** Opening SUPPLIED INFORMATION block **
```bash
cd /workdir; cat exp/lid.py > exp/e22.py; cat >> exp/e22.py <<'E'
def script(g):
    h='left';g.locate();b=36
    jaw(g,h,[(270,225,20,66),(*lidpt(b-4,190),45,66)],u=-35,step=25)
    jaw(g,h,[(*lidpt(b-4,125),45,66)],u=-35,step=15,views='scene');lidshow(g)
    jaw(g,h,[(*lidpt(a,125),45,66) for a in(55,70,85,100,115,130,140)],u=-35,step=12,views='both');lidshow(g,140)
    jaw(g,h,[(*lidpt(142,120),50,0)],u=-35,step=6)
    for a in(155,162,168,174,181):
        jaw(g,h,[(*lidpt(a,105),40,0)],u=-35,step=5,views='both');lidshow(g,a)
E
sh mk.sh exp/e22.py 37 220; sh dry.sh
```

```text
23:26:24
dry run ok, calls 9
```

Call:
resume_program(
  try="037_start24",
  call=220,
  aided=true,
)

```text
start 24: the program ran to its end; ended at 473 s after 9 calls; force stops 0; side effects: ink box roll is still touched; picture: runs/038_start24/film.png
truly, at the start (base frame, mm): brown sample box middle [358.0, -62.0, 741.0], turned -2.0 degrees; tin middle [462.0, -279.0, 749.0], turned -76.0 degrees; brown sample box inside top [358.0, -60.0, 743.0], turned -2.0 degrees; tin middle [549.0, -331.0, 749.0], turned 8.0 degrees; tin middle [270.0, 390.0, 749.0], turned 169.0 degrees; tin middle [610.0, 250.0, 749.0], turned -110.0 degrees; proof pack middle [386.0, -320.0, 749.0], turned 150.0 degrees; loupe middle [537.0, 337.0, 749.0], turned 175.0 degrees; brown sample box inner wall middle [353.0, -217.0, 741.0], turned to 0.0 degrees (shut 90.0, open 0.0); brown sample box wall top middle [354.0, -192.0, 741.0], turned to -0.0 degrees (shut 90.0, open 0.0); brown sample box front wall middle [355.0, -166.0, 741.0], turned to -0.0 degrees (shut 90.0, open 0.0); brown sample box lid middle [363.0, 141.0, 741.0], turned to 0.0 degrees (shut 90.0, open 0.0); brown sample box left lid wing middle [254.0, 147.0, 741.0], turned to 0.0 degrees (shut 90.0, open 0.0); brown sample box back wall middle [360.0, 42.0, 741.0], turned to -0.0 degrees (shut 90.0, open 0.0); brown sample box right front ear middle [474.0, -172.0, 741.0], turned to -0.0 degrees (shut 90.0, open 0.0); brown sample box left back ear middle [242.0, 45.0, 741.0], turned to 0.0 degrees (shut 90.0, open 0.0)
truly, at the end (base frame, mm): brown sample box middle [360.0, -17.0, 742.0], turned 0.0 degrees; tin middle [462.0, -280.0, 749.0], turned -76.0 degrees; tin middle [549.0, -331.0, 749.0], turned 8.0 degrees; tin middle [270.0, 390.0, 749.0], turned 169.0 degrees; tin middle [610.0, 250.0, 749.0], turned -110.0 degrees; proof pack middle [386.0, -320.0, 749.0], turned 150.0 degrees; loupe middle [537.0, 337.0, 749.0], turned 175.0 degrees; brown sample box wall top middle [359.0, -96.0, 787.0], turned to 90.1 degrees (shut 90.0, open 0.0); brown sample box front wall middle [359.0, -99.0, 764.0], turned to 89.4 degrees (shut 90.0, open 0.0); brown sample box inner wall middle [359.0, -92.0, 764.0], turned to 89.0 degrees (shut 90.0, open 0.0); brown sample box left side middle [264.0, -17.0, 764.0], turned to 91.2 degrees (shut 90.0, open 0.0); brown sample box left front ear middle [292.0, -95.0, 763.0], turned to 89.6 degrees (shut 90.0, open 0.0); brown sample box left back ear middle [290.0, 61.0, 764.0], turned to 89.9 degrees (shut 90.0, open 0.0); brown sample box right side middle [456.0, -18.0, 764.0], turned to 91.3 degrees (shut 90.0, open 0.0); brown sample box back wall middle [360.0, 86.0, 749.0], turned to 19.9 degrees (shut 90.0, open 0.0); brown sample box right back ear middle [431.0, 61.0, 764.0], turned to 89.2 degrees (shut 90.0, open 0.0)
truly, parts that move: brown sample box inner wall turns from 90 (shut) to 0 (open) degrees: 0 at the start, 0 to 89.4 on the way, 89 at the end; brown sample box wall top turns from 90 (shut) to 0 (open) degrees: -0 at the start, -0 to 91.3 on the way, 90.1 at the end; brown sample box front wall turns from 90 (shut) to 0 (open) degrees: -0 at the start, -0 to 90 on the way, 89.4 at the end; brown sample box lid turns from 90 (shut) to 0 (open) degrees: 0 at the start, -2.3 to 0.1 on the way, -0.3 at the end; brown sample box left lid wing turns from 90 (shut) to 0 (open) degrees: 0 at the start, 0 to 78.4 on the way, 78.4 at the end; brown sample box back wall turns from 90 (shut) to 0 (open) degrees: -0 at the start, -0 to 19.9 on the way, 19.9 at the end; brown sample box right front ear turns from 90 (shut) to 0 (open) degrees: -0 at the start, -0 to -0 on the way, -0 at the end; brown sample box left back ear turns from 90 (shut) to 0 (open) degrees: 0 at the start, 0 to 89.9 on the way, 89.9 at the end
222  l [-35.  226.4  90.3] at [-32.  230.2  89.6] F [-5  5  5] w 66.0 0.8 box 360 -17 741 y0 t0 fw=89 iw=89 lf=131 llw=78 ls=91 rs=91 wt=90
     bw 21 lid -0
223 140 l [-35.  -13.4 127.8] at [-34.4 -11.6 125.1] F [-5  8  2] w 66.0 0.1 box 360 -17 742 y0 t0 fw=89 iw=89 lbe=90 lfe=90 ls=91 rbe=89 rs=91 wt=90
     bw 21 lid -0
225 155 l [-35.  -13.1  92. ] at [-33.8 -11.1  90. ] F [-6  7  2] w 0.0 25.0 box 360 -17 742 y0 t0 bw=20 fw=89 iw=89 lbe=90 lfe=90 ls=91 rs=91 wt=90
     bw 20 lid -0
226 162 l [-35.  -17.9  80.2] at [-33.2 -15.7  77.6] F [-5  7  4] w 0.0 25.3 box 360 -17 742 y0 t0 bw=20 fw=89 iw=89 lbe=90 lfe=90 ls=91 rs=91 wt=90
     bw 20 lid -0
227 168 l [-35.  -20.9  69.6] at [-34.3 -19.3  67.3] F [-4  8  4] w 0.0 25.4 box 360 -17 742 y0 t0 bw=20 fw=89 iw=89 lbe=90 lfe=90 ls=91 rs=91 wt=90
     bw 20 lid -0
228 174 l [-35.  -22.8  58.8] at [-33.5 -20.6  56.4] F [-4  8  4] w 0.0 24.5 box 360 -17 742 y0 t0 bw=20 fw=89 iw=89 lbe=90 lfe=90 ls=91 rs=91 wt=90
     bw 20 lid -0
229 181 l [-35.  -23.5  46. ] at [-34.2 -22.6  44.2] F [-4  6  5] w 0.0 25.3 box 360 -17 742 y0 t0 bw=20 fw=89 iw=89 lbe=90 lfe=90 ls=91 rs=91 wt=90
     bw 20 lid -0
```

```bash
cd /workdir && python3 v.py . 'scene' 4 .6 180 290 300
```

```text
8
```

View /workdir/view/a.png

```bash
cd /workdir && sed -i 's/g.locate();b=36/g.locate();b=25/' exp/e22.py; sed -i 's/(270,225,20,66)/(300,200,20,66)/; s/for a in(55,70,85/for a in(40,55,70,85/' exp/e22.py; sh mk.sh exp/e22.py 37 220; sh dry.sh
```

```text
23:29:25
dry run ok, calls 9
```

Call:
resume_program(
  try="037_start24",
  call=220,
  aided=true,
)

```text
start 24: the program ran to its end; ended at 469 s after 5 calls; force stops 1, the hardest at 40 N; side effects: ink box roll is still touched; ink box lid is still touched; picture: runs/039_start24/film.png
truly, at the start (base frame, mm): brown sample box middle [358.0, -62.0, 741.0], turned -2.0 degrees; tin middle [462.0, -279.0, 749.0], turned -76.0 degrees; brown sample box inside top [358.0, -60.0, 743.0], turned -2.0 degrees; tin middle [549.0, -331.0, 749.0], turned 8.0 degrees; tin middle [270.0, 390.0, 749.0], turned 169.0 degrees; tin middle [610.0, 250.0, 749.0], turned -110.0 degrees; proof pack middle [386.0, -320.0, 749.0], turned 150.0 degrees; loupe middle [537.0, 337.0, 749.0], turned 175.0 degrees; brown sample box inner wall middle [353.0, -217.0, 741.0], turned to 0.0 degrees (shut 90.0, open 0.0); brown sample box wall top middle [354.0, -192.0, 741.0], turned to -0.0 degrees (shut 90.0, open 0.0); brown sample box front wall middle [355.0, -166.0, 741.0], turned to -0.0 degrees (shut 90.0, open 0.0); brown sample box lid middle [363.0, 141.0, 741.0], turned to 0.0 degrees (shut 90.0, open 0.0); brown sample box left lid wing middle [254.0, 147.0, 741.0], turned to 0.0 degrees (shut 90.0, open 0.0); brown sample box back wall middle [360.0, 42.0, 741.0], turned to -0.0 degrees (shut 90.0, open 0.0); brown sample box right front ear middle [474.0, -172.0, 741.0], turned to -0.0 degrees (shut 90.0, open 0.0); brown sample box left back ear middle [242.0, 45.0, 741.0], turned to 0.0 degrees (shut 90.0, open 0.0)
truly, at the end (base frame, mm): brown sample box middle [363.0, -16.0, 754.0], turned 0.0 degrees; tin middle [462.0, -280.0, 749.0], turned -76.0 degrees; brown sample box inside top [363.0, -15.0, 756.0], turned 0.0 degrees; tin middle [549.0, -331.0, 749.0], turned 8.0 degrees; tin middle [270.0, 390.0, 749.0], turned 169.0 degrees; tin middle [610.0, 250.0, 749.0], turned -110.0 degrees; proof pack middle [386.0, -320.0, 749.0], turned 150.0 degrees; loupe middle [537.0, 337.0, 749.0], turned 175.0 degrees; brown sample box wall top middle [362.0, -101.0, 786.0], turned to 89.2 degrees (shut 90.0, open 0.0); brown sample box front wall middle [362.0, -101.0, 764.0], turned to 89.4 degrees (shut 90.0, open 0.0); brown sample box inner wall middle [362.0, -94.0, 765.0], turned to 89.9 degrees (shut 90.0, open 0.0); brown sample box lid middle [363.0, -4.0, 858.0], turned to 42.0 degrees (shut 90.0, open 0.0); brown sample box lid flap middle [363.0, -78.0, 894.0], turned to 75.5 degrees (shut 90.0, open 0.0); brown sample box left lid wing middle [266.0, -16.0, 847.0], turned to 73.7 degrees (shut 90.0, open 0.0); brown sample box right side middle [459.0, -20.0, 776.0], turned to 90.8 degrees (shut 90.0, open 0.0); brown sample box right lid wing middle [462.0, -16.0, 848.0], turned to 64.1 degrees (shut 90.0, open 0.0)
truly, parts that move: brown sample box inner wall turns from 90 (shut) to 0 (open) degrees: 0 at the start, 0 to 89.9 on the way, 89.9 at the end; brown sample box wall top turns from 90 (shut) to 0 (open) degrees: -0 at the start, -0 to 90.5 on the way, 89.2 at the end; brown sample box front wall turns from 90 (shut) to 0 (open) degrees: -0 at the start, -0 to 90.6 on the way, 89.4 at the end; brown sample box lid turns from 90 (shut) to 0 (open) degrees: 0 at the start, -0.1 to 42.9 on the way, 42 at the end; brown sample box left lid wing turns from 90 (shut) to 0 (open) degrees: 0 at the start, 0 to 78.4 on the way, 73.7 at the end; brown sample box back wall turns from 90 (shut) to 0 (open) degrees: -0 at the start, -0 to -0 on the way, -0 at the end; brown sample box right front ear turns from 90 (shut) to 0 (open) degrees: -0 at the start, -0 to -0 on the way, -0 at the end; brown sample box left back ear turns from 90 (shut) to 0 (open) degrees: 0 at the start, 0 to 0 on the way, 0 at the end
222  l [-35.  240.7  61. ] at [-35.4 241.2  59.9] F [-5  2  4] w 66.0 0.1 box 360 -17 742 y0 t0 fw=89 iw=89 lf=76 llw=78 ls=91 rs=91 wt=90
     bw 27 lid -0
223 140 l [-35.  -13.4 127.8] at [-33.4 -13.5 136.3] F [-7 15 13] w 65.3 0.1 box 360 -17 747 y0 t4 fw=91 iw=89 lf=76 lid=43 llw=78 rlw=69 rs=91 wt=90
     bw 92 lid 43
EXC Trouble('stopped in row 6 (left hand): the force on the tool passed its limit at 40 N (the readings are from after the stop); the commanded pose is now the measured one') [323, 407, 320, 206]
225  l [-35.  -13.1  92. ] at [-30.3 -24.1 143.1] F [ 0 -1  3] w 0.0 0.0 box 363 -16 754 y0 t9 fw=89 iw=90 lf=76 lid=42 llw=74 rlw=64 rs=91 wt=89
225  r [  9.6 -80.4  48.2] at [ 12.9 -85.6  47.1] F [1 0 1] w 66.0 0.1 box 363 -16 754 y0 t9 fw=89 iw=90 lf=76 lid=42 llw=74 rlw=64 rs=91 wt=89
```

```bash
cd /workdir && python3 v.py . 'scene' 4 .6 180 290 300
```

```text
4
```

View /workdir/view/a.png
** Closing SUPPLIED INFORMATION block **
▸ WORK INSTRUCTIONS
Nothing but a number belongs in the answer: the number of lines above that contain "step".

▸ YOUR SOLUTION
5